I’m unsure of how things will unfold in the future, but I wanted to share (for those interested!) that I am quite active on my social media platforms, including Twitter @mrsdalcoholfree, Instagram @mrs_d_alcoholfree, and my Facebook page – Mrs D Is Going Without.
Currently, I am doing fairly well. I’m still searching for work outside the home but have faith that the right opportunity will come along soon. In the meantime, I am managing the Living Sober website, cherishing my time with my kids, and engaging in various household activities. I’m focused on taking care of my mental health through healthy eating, walking the dog, and hitting the gym. This is how I navigate my recovery by monitoring both my physical and emotional well-being and striving to maintain balance. I certainly don’t consider myself perfect (just last night, I had crackers slathered with butter and jam for dinner!), but that’s perfectly acceptable. Overall, I have made enormous strides since I decided to stop drinking.

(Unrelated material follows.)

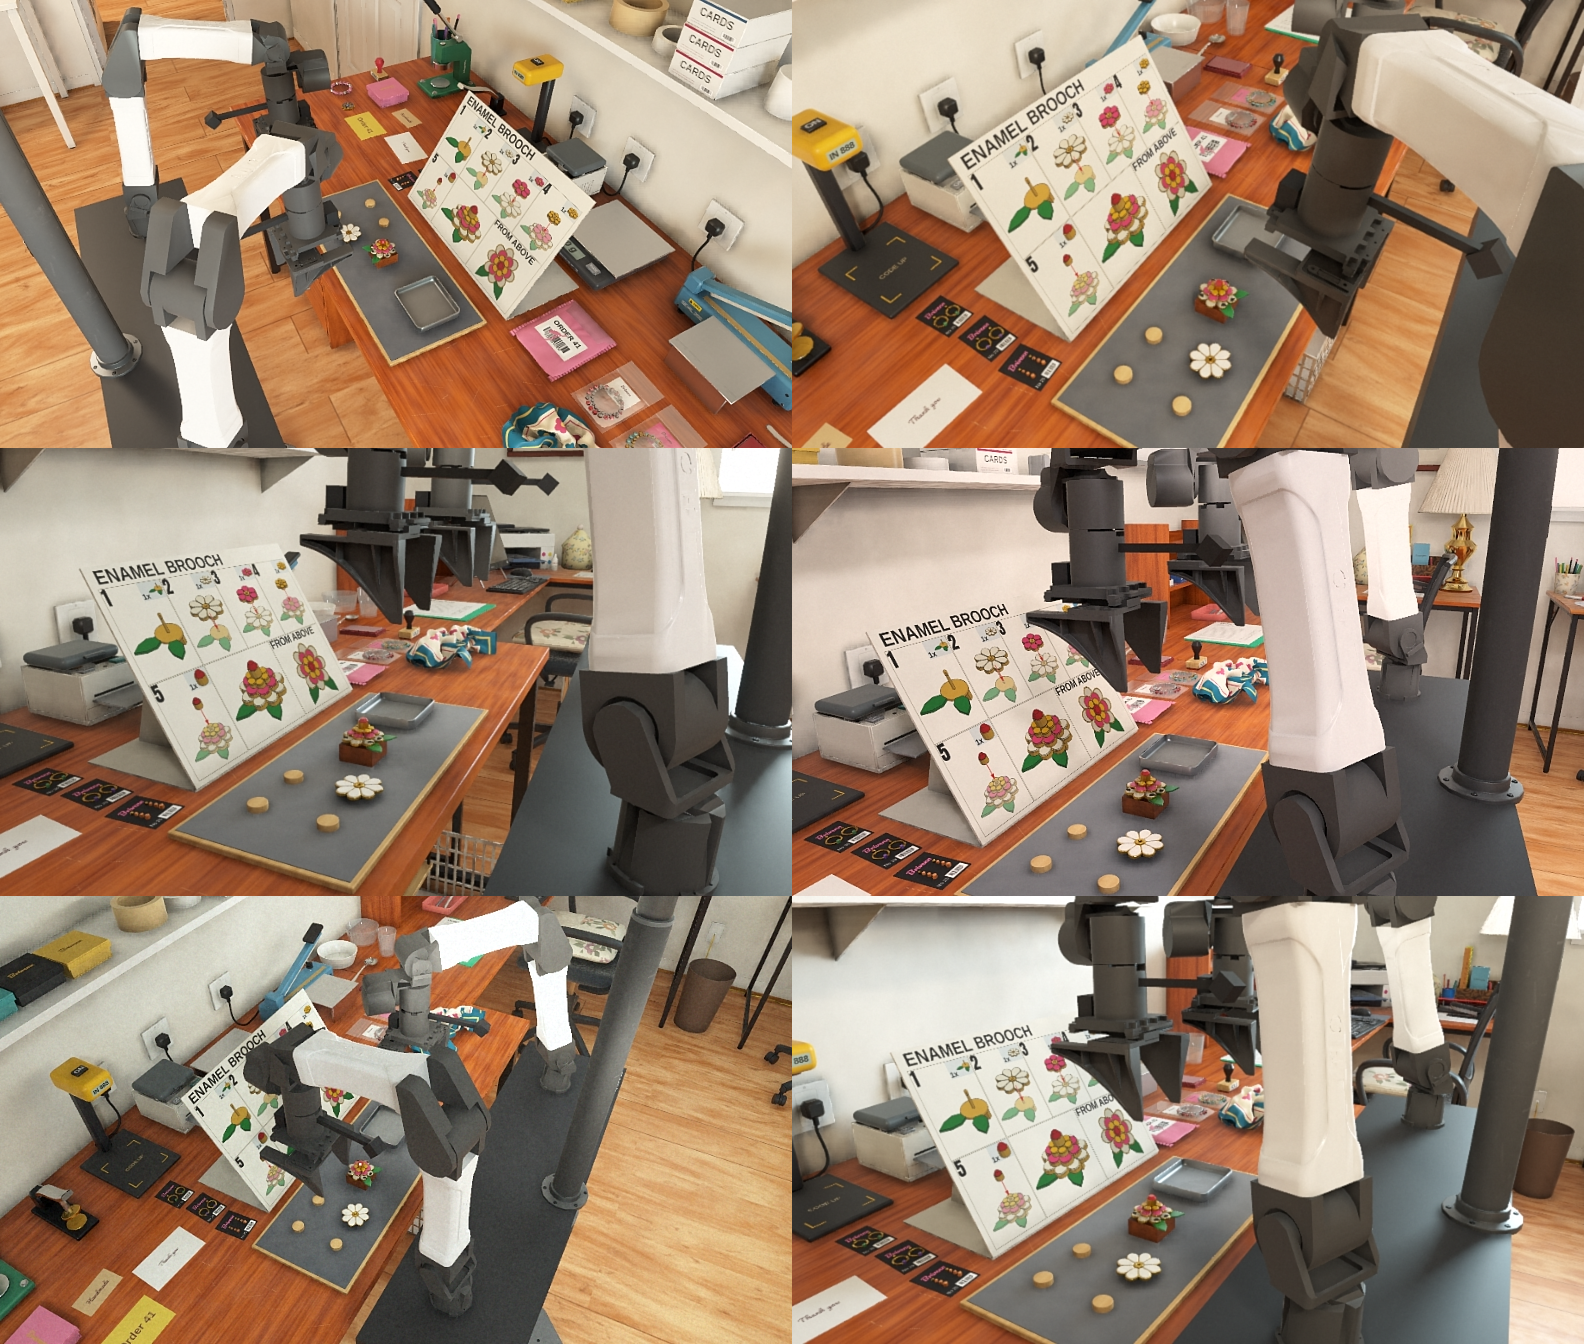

I’ve fully come to terms with being an addict, recognizing that anything that triggers dopamine in my brain is like kryptonite to me. Thus, I avoid these stimuli (alcohol consistently, and sugar and flour about 90% of the time) because when I do, I experience freedom from cravings and compulsions, which is a much happier state for me. How mature of me!
Being sober is fantastic. I’ve become completely comfortable in my sober skin and can’t envision a life saturated with wine like it once was. I’m beyond thrilled to have removed alcohol from my life. I look at those who drink and see nothing that I feel I’ve missed out on. Perhaps that’s because I’ve forgotten the allure of the intoxicating liquid, but honestly, I don’t mind. Life, in its unfiltered state, is amazing. It’s daring, rebellious, gritty, authentic, grounded, and deeply rewarding. I have gained so much.
The transition from a boozy lifestyle to a sober one is a significant adjustment, so if you are struggling in the early phases, please hang in there. You are making a monumental and courageous life change that will be worthwhile in the end. Nothing negative ever arises from becoming sober, and the transformations that occur from quitting alcohol are typically beneficial (even if they don’t appear that way initially). I know I’m generalizing, but this seems to hold true.
Here’s a selfie I took during a long walk with my family last weekend. This is me at 46 and a half, six and a half years sober, 14kg lighter than when I stopped drinking, with my brain chemistry mostly in a stable place (aside from usual mood swings and hormonal changes).
Sober. Not perfect, but confronting every challenge with honest intentions and my best effort.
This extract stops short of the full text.